You really wrote quite a comprehensive list. Even if OldT is not experienced enough, at least maybe you can use her for a springboard to a newT who is and/or she can make recommendations. 32 is young in a T. I like the experienced ones myself. Lots of experience would be a must. Even if they are fairly stable at 32, I don't think they have enough of themselves sorted out at that age. That explains a lot in terms of the whole friendship stuff and the lack of boundaries there. She just didn't *get* it.

xoxo

Liese
Thanks Yaks.

Liese - you wrote exactly what I was thinking of in the past 3 hours.

I managed to track down OLD T - she has just moved toa new practice and this would be better for me. I just emailed her and gave her a brief overview and what I needed long term and in the next 2 days. I have asked her to contact me tomorrow and to offer me some very short term "holding" support over the next few days / week.

I told her my issues, my fears about finding a new T. I aired my concerns - that it would be convenient if OLD T and I clicked, but what if we didnt? I said we had a potential conflict of interest and that i had to make sure that she had good ethics and boundaries and was clear and open with me.

I said it all.

ANd......a clin psych who works at the new practice is a specialist in Borderline Personality Disorders and runs a huge program (that i knew nothing about) - a 12 month treatment group for it. So if I do have it - I also have an immediate resource. If I do bond with OLD T - then OLD T has a colleague with expertise about it.

OLD T - lists as her specialties - Personality disorders and suicide (and lots of others) - so she won't be inexperienced.

32 was too young - she might have been good, but she is a baby.
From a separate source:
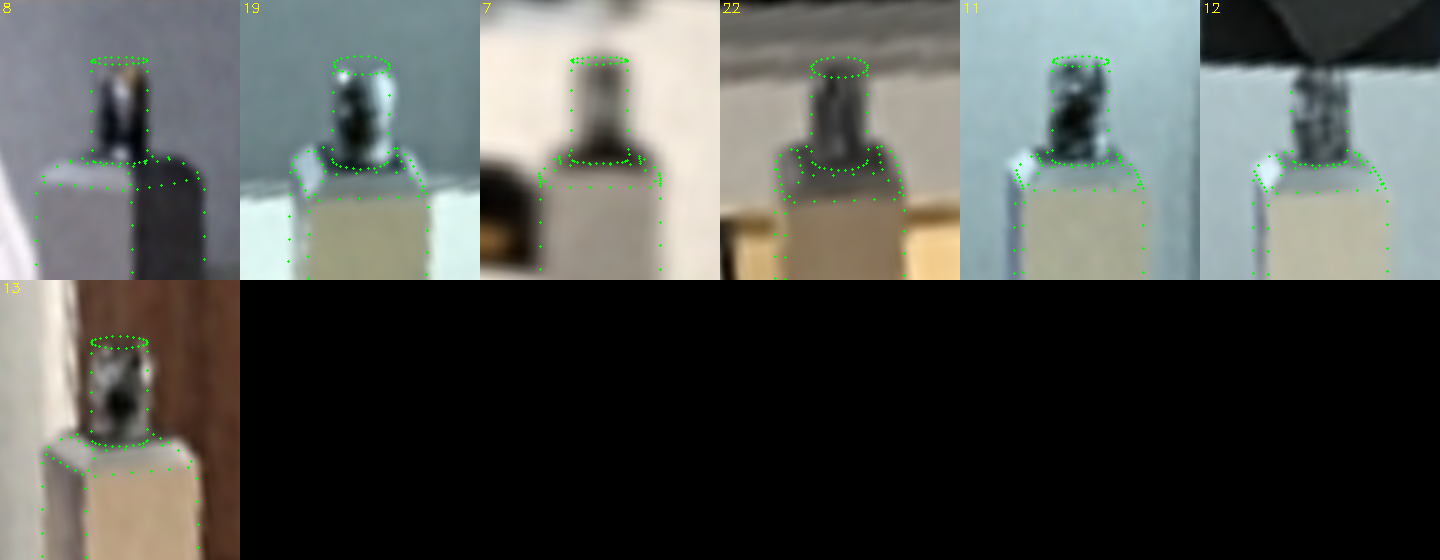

OLD T is my age.

God, how I hope that she calls me tomorrow and can see me urgently. I am just going to cry and blab stuff. She won't know what hit her.

I am doing ok, aren't I? I am on the verge of a major cry session, but i am doing ok.
SD... you ARE doing fine. You will be fine. I didn't know she was only 32. That IS young and I don't know that she had the experience to understand the importance of boundaries and how important her role was in your life. You mention that she had a supervisor but unfortunately it does not seem that she discussed this with her supervisor until the very end.

In my case, I specifically searched for a mid-fifties male who had very specific experience in the areas where I needed help. I am happy I was so selective as it paid off in a big way.

Hang in there.
TN
Thanks TN and Liese.

Yes, she is a tough cookie i guess.(and needs to be to take me on!) .. She also specialises in DBT therapy as well as CBT, ACT and IPT, brief therapy etc. The dbt makes me think that she is going to be able to help me if we choose to be together. If she had schema therapy too - then it is a done deal.

I think being shattered for 5 days and not eating anything, not leaving the house, not talking, staring at a computer screen for 8 hours at a stretch, crying buckets of tears, losing 3 kg, hair falling out, diarrhoea - all that means that possibly I might be over the very worst of it???

I keep having to write "yes, 32 is way too young, she was too inexperienced - both with boundaries, ethics and my issues. 32 is way too young". Then i know that i was too much for her too soon in her career. If i go through with the meeting - i won't be as hard on her. i think she as learnt enough lessons.

I am starting to take a step away from it all and bury the pain -as i need to do.

Gotta go to sleep now it is 4.30am here. I need to be functioning in a couple of hours in case OLD T calls me.